During the 1979 hostage-taking in the US Embassy in Tehran, Bawa Muhaiyaddeen (my teacher) called a news conference in Philadelphia with the world media, something he had never done. He denounced the hostage-taking, saying, this is not Islam. Did this happen after the destruction of the World Trade Center towers? If it did, I am not aware of it. Did the great Sufi Masters of Pakistan, and there are many, come forward in Karachi to say al Qaeda is not Islam? Have they in the 10 years since? I need to be educated in these matters. Have the Ayatollahs in Iran spoken out in this way? Has my friend Ayatollah Zanjani? I hope so. I hear there is a strong movement in Iran now among the young people toward Sufism.

(We could at this point, in all fairness, call upon our own leaders to acknowledge our very American violence. Two and a half million is one estimate of those killed in Vietnam. We exploded more ordnance in that war than was exploded by all sides in World War II. How many were killed in the First Gulf War? 205,000. In the March 2003 invasion of Iraq, which continues, and in Afghanistan? 919,967. Do we keep such records? Where? I googled these numbers. Nobody knows the true body count. If we could weep for much of what we have done, I feel the old Sufis would weep with us.)

Islamophobia is real and deep and widespread in this country. This much we can know for sure. I sat recently watching a baseball playoff game with a very well-educated man, who seriously recommended that we “Nuke Tehran. Hit them hard. That’s all they understand. Like Dresden.” Sheer Idiocy. I visited Tehran in May of 2006. I tried to describe that beautiful, gentle, European culture to him. Not much help. There is a lot we do not see. The lines of Islamic men bowing down, touching their foreheads to the ground, sitting back, standing up, bowing again. They are doing a form of prayer that acknowledges unity, not political or religious solidarity with each other, but in praise of the mystery of oneness within all living beings, all things, all molecules even. That is the essence of Islam that I meet in Sufis today, that I saw in Bawa’s eyes. There is a sweetness and a coolness, a profound courtesy, and a peace in Islam that we are mostly blind to in the West, and in the media particularly. The Islam that Rumi speaks from within is not one that separates us into different religions. Amazingly, it is one that celebrates how we can meet in Friendship and sing One Song.
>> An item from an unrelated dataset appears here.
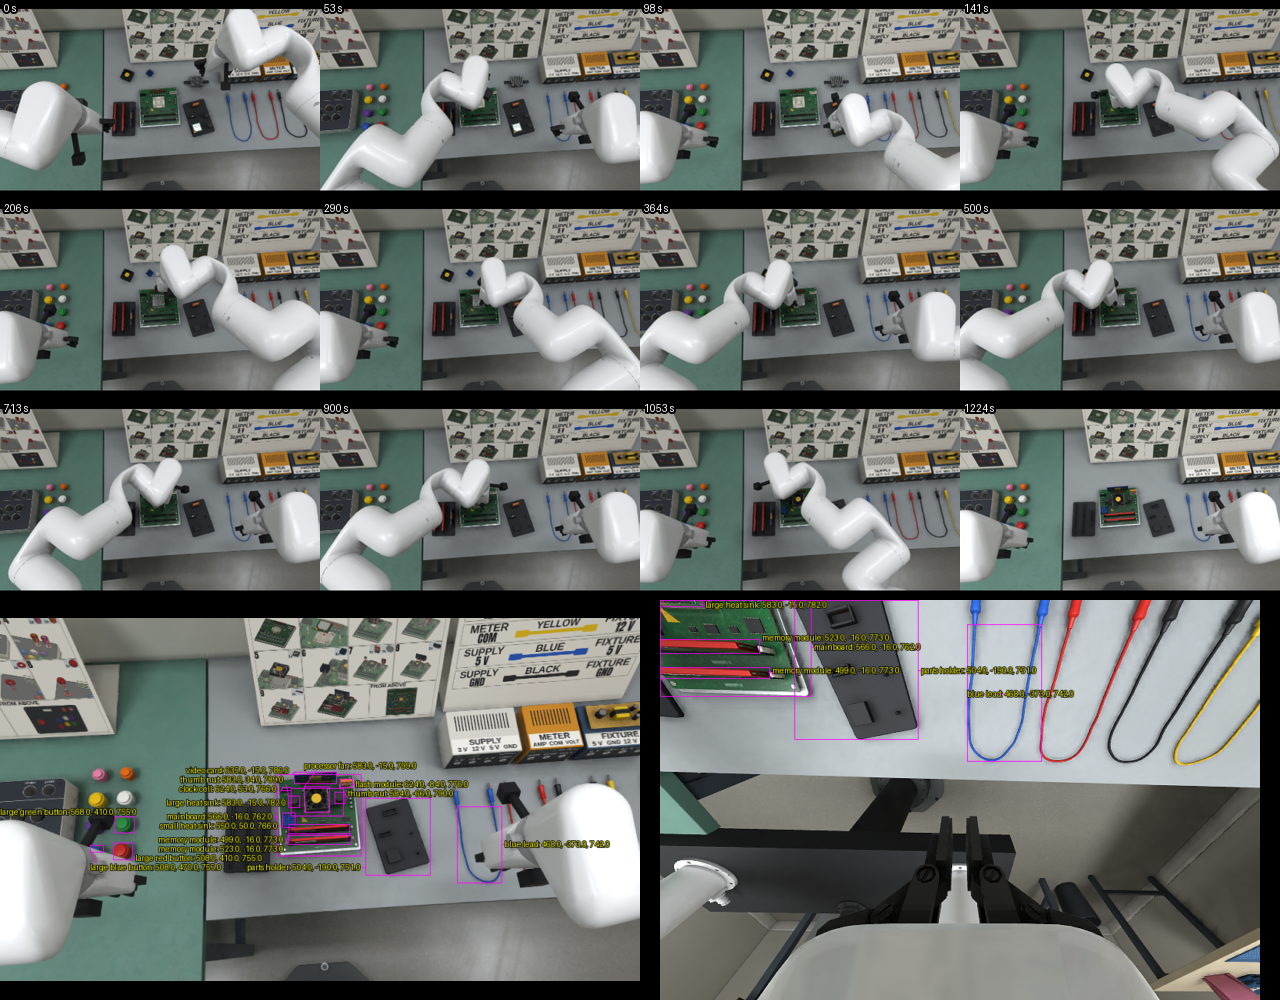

Here is one of his most famous poems.

One Song

Every war and every conflict between human beings
has happened because of some disagreement about names.

It is such an unnecessary foolishness,
because just beyond the arguing
there is a long table of companionship
set and waiting for us to sit down.

What is praised is one, so the praise is one too,
many jugs being poured into a huge basin.
All religions, all this singing, one song.
The differences are just illusion and vanity.
Sunlight looks a little different on this wall
than it does on that wall
and a lot different on this other one,
but it is still one light.

We have borrowed these clothes,
these time-and-space personalities,
from a light, and when we praise,
we are pouring them back in.

He said that in the 13th Century. Rumi very consciously made himself and his poetry a bridge between cultures and between religions. There is nothing exclusivist about him. He includes everyone in his embrace. He was, and is, a healer of whatever might separate us. Shams Tabriz adds another, more incandescent, element to his gift. Pure freedom, pure internal wildness, beyond any category we know. The West has no one comparable. Thoreau to the 100th power. Dostoyevsky to the 10th. Cervantes times 40. Mark Twain spun into seven new dimensions. It is the whirlwind of his presence that we feel as the power within Rumi’s poetry. Shams is what draws us.

I am often asked why Rumi is currently so popular. I give my lame reasons. The real cause is Shams Tabriz, the one so startlingly alive and awake, his face is “what all religions long for.” That is the feel of the depth of their friendship. Such friendship is another quality we are missing about Islam. Rumi called his red book The Works of Shams Tabriz. He did that because these poems flow from their seamless friendship. And I would make the mystical claim that that is a way of being, of loving, that we can experience eight centuries later, a little taste of, by reading.